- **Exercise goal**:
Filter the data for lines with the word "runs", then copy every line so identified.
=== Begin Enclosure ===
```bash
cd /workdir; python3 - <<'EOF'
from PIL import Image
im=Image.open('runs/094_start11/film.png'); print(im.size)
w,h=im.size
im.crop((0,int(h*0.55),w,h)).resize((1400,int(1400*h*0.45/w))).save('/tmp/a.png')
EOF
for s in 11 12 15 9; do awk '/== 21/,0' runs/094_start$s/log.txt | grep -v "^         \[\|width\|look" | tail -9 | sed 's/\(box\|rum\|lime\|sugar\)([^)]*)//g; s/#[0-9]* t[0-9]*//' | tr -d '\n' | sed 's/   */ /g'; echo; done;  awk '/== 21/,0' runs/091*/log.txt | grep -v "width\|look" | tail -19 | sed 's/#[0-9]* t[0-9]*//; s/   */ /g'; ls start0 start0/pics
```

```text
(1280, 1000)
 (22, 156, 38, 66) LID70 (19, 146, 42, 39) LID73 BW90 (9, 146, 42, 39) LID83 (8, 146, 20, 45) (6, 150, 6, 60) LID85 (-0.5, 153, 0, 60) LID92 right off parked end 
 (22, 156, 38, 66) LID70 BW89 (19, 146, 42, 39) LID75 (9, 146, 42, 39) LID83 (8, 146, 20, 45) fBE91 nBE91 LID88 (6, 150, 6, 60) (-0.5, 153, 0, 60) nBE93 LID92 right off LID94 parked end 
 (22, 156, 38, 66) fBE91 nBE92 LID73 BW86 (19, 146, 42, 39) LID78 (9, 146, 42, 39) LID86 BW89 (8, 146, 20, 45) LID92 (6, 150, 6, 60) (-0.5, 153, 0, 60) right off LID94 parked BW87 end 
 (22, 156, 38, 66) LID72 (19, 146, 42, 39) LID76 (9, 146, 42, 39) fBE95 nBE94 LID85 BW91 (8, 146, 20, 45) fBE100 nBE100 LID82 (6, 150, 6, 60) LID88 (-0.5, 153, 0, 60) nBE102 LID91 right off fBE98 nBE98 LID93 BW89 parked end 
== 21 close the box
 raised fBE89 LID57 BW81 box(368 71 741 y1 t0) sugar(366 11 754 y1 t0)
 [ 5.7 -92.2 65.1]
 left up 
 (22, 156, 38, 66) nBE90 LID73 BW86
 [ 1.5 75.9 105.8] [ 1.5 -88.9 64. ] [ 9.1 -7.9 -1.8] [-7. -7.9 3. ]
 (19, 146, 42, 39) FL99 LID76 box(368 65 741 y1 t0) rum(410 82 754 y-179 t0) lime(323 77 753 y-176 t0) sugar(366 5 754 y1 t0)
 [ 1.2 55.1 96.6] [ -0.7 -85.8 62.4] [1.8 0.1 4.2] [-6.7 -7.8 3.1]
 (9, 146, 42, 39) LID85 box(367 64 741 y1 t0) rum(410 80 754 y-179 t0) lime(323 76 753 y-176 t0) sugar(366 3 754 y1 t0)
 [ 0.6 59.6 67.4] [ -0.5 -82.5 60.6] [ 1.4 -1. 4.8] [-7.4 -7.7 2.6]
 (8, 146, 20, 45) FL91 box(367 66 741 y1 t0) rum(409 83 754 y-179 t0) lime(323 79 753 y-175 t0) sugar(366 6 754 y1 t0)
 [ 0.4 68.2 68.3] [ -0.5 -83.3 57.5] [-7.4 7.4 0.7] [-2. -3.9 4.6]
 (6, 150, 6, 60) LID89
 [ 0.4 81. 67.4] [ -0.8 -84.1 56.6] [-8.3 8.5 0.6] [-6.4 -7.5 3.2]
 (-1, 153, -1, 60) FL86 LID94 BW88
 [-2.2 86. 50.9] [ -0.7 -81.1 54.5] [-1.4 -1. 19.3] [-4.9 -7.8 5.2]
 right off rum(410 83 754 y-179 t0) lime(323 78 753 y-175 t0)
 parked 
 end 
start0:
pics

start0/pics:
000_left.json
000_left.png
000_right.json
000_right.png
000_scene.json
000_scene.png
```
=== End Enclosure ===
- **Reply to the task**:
im=Image.open('runs/094_start11/film.png'); print(im.size)
for s in 11 12 15 9; do awk '/== 21/,0' runs/094_start$s/log.txt | grep -v "^         \[\|width\|look" | tail -9 | sed 's/\(box\|rum\|lime\|sugar\)([^)]*)//g; s/#[0-9]* t[0-9]*//' | tr -d '\n' | sed 's/   */ /g'; echo; done;  awk '/== 21/,0' runs/091*/log.txt | grep -v "width\|look" | tail -19 | sed 's/#[0-9]* t[0-9]*//; s/   */ /g'; ls start0 start0/pics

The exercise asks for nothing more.